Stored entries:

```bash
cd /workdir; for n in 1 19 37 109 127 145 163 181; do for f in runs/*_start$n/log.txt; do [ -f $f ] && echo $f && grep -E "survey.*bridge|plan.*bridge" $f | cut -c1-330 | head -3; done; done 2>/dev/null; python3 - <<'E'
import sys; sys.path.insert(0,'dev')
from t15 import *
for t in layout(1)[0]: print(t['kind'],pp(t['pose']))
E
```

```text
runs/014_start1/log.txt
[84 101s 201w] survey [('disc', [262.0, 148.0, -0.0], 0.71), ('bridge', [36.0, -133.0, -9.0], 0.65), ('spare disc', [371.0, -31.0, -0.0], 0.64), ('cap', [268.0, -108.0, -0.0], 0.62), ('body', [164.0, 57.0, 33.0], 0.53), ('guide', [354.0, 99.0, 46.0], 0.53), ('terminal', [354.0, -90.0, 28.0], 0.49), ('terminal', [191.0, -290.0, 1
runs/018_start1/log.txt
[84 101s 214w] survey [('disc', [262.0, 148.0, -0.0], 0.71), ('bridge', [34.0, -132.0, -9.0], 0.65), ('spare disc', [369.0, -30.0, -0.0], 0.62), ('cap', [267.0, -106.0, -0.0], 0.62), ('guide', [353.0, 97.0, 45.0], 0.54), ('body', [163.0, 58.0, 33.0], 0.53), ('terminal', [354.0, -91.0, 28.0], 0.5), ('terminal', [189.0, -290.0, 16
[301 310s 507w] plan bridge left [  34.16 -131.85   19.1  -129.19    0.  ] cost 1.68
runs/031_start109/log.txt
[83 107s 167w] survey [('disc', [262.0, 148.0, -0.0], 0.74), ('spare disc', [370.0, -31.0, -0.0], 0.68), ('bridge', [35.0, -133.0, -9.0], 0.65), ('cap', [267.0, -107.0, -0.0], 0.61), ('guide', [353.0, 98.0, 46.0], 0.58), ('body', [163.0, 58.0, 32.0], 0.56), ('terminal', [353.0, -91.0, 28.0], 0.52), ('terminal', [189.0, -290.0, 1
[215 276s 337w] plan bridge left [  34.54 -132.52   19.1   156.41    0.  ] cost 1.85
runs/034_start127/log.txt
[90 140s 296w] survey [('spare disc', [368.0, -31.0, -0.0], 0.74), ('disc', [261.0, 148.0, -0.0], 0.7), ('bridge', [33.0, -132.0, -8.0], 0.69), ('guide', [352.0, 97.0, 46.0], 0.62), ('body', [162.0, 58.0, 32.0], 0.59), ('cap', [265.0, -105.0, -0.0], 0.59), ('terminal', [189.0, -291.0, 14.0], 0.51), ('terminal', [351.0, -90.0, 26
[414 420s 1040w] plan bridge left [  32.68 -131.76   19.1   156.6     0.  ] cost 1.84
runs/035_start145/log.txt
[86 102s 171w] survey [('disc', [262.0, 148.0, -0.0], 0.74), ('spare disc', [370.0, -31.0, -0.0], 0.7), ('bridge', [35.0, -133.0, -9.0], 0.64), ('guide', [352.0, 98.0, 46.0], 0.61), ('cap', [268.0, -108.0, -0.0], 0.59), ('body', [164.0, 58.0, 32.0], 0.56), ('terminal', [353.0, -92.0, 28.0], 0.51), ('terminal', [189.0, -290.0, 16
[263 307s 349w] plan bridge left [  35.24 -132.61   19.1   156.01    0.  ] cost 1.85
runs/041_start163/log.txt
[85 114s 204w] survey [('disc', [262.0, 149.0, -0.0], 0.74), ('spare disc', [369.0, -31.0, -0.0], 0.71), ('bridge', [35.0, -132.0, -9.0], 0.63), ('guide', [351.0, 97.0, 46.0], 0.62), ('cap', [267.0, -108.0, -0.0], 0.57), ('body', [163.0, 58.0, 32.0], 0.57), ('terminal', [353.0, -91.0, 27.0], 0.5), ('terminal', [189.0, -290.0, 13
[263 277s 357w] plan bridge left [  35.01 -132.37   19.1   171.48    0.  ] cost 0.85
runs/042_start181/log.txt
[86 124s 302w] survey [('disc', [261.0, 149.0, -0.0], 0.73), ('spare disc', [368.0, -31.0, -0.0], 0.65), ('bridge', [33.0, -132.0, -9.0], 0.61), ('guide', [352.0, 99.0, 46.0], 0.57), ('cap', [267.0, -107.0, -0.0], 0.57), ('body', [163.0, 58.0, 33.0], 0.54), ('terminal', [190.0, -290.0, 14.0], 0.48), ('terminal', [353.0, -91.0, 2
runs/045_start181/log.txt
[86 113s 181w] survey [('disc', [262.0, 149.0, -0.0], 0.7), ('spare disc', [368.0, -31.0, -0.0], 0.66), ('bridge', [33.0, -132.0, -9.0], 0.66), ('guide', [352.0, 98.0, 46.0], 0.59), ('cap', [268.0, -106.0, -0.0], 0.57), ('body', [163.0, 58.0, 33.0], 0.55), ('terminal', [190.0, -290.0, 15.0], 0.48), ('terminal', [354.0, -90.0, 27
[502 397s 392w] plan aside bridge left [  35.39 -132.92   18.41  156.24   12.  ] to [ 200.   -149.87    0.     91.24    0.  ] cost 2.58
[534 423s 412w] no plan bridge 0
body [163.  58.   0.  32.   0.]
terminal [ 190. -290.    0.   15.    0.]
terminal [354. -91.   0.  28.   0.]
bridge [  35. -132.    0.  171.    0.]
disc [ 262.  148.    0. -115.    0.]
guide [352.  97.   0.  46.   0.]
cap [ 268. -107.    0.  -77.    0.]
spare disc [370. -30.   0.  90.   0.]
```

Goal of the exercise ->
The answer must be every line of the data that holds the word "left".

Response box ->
[301 310s 507w] plan bridge left [  34.16 -131.85   19.1  -129.19    0.  ] cost 1.68
[215 276s 337w] plan bridge left [  34.54 -132.52   19.1   156.41    0.  ] cost 1.85
[414 420s 1040w] plan bridge left [  32.68 -131.76   19.1   156.6     0.  ] cost 1.84
[263 307s 349w] plan bridge left [  35.24 -132.61   19.1   156.01    0.  ] cost 1.85
[263 277s 357w] plan bridge left [  35.01 -132.37   19.1   171.48    0.  ] cost 0.85
[502 397s 392w] plan aside bridge left [  35.39 -132.92   18.41  156.24   12.  ] to [ 200.   -149.87    0.     91.24    0.  ] cost 2.58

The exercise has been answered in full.